Leidos keeps Space Station cargo packing work with new $159M contract

Leidos wins a potential six-and-a-half year, $159 million NASA contract to continue its cargo packing and unpacking work for the International Space Station program.

Leidos has won a potential six-and-a-half year, $159 million NASA contract to continue its cargo packing and unpacking work for the International Space Station program, the agency said Friday.

NASA's Cargo Mission Contract 3 program is a recompete of the predecessor contract awarded in 2010 to Lockheed Martin's former IS&GS business. Leidos inherited the contract through its mid-2016 merger with IS&GS.

CMC 3's phase-in period begins Jan. 2, 2018 and that is followed by a two-year base period, one two-year option, one 18-month option and another one-year option. The incumbent contract is slated to expire on March 31, 2018, according to Deltek.

The agency started this contract in an effort to identify efficient ways to pack manifested cargo and verify adequacy of the cargo carriers. NASA also wants to figure out how it can pack pressurized cargo into sub-carriers, ship cargo to integrators and return cargo to providers upon its return to Earth.
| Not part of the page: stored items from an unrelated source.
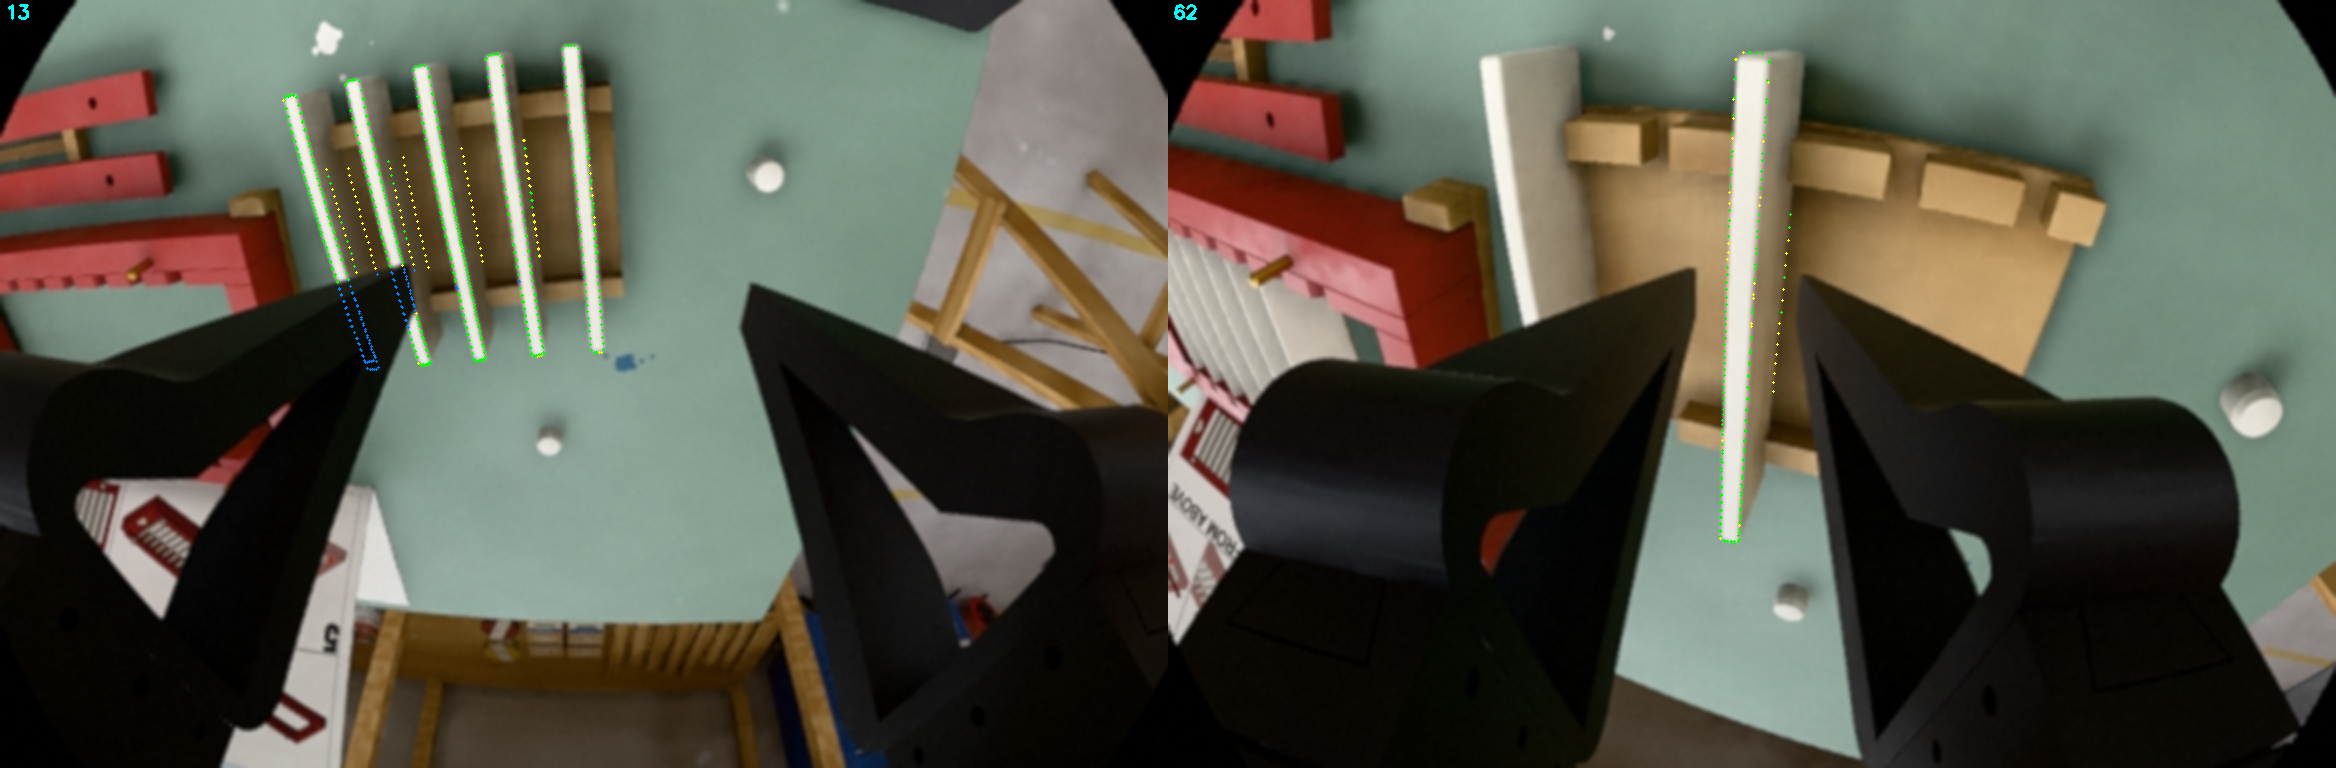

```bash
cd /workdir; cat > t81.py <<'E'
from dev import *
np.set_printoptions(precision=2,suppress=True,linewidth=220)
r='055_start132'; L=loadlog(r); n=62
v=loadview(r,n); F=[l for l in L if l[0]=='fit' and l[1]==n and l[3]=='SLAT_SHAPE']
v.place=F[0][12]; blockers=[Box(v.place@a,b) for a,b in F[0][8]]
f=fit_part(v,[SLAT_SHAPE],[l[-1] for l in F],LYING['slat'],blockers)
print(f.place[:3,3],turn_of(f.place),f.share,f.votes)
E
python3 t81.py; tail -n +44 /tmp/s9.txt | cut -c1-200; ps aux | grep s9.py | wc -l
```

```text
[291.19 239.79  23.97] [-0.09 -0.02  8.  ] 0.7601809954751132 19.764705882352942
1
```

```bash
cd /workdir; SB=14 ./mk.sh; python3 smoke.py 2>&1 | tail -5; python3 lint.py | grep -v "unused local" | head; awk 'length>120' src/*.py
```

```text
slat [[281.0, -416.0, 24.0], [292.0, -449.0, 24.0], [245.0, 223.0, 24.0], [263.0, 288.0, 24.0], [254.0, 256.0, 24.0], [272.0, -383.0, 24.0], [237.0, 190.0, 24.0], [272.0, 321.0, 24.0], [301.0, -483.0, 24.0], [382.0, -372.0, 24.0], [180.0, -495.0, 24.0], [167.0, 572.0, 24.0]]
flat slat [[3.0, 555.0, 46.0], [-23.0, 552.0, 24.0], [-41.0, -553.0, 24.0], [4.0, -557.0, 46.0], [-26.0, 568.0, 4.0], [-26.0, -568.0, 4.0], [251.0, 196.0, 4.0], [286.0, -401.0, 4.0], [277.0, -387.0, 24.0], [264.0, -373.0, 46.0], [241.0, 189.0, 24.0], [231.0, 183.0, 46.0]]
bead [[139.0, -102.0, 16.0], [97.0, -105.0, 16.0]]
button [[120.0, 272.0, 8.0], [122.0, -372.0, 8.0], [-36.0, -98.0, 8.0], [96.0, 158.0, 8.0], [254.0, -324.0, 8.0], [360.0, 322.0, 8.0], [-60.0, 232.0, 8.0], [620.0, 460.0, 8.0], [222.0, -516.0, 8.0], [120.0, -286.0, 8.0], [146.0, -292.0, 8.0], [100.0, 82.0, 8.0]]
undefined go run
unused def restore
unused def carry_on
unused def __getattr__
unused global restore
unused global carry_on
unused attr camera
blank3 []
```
Additional goals for CMC 3 include means to build, modify or re-certify hardware as needed to support cargo transportation, flight crew equipment, ancillary system hardware, simple payload facility hardware and simple payload support items requirements.

Leidos' work will include sustaining engineering for flight crew equipment, pressurized cargo packing and transport hardware, non-integrated ancillary system hardware, simple payload facilities and payload support items for deliveries to and from the space station.